Raja Korinek | Börsen-Kurier

Anleger können die Korrektur zu einem schrittweisen Vermögensaufbau günstig nützen

Die jüngsten Entwicklungen an den weltweiten Börsen haben einmal mehr deutlich vor Augen geführt: Ein Investment in Wertpapiere kann auch sehr turbulent sein. Doch es gibt Möglichkeiten, davon sogar zu profitieren. Eine solche ist der Abschluss eines sogenannten Fondssparplans. Der Clou daran: Anleger kaufen mit einer festgelegten Summe regelmäßig Fondsanteile zu. Und weil ein solcher Sparplan auf viele Jahre angelegt sein sollte, um einen sinnvollen Vermögensaufbau zu ermöglichen, profitiert man obendrein von dem Cost-Averaging-Prinzip.

Doch was genau ist gemeint?

Das sogenannte „Cost-Averaging-Prinzip“ (Durchschnittskosten-Prinzip) bedeutet, dass durch einen gleichbleibenden Ansparbetrag zu unterschiedlichen Marktkursen einmal mehr und einmal weniger Fondsanteile erworben werden, erklärt Martin Hauer, Vorstand für Retail und Verbundservices der RLB NÖ-Wien.
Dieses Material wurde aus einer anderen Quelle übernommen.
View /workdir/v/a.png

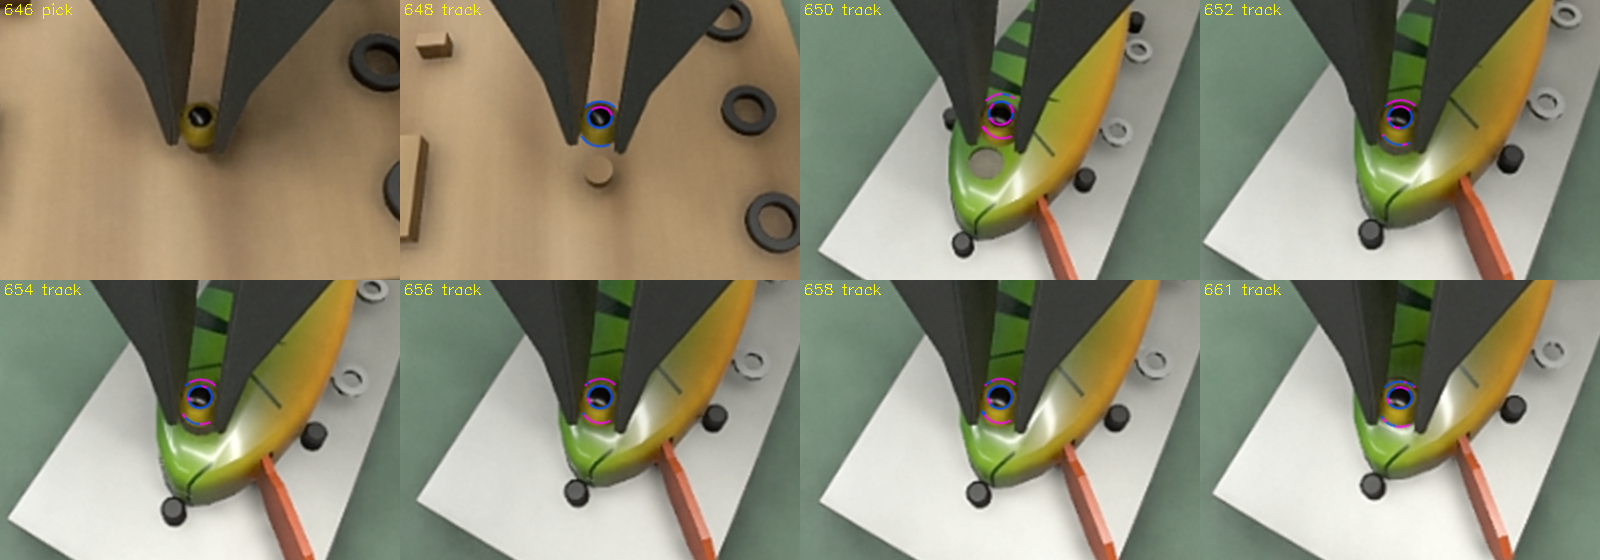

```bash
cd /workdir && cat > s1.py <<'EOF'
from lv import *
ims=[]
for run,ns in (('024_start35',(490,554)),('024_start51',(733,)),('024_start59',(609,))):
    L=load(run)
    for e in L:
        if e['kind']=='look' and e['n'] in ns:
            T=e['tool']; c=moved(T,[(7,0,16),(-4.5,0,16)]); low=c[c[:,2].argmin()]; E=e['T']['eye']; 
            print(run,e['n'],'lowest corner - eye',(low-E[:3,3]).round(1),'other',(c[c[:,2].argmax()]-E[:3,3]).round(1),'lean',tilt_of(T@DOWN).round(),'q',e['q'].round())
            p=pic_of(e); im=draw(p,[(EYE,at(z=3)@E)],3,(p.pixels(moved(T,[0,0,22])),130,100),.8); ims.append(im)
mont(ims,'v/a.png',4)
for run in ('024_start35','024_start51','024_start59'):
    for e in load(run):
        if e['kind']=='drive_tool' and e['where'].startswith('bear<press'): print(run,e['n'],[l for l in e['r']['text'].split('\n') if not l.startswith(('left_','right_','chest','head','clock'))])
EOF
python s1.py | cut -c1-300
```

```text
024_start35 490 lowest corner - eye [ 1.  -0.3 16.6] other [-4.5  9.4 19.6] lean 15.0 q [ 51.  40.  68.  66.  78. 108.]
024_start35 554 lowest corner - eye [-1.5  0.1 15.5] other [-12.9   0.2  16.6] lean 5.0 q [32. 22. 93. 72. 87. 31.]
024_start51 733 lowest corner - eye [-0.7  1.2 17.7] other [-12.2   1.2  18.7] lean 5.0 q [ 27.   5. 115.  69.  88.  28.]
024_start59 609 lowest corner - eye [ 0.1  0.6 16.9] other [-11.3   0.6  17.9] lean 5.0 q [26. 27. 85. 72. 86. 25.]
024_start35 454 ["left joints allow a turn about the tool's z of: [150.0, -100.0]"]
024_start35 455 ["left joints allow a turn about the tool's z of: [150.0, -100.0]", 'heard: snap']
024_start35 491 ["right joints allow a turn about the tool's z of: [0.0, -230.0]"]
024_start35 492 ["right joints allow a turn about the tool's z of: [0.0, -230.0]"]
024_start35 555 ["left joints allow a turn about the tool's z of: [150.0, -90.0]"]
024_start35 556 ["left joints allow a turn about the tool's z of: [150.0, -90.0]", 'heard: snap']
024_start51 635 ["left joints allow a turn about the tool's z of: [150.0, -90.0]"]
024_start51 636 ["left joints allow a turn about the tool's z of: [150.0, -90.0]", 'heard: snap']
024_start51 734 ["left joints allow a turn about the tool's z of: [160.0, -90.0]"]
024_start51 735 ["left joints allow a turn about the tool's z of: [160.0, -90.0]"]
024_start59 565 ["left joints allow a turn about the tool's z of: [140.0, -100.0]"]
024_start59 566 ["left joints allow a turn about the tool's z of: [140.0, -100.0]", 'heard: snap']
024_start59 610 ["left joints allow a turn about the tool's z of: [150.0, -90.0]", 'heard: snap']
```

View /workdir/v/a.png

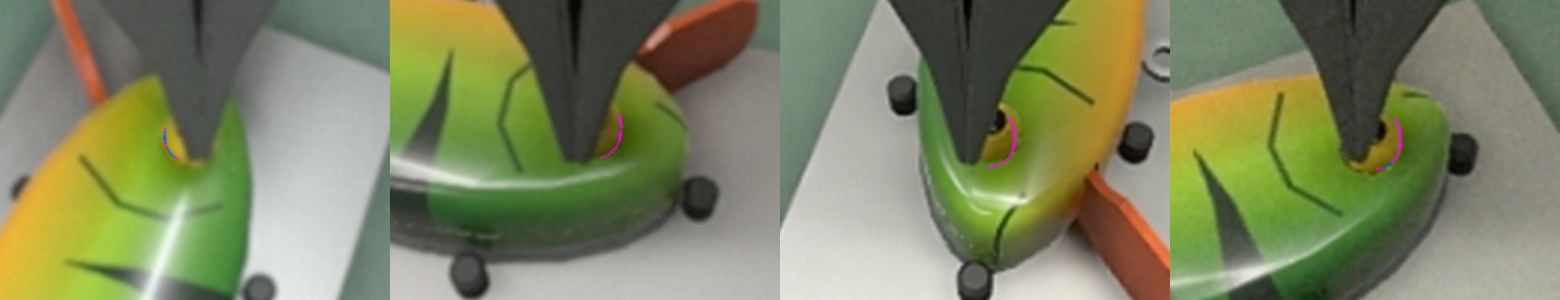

Er meint auch, „der positive Effekt dabei ist, dass der durchschnittliche Kaufkurs dadurch reduziert wird“. Allerdings hänge der Gesamterfolg von einer Kurserholung ab.

Umso mehr sollten Anleger noch einen Punkt beachten: „In volatilen Phasen ist das regelmäßige Ansparen in Wertpapierfonds für risikobewusste Anleger eine gute Alternative. Es sollte aber unbedingt die persönliche Risikoneigung und -bereitschaft bedacht werden. Aus heutiger Sicht ist nicht vorherzusehen, wann wieder eine Normalisierung an den Kapitalmärkten einkehren wird“, sagt RLB-Experte Hauer. Deshalb sei diese Anlageform unter längerfristigen Gesichtspunkten zu betrachten. Freilich, langfristig deuten zahlreiche Studien auf steigende Aktienmärkte.

Dabei sei es ohnedies wichtig, möglichst früh mit einem solchen Plan zu beginnen, betont man bei der Erste Bank. Der aktuell günstige Einstieg muss nicht einmal mit großen Summen genützt werden. Geldinstitute wie die Bank Austria und die Erste Bank bieten einen Einstieg schon ab 30 EUR pro Monat an. Bei der RLB NÖ-Wien und der Bawag geht es ab monatlich 50 EUR los. Auch muss es nicht immer eine monatliche Einzahlung sein. In der Regel sind Einzahlung quartalsweise oder jährlich ebenfalls möglich.

Bei den Einzahlungen wird meist allerdings immer der Ausgabeaufschlag für den Fondskauf verrechnet. Bei der RLB NÖ-Wien ist es hingegen ein Transaktionsentgelt von 90 Cent plus 1,2 % vom Kurswert. Günstiger ist oftmals obendrein der Online-Kauf. Bei der Erste Bank wird via Plattform „George“ ein Rabatt von 20 % angeboten. Bei der Hello bank! liegt der Rabatt sogar bei 40 %. Auch wird dort keine Depotgebühr für Fonds berechnet.

Fremdfonds als Alternative

Doch was, wenn man nicht nur die hauseigenen Fonds kaufen möchte? Hier sollte man sich vor Abschluss eines Sparplanes unbedingt über Kaufmöglichleiten von Fremdfonds nachfragen. Solche bietet etwa die Erste Bank an – auch mittels ETFs (Exchange Traded Funds), sogenannten börsengehandelten Fonds an. Auch die Hello bank! verweist auf eine umfangreiche Auswahl.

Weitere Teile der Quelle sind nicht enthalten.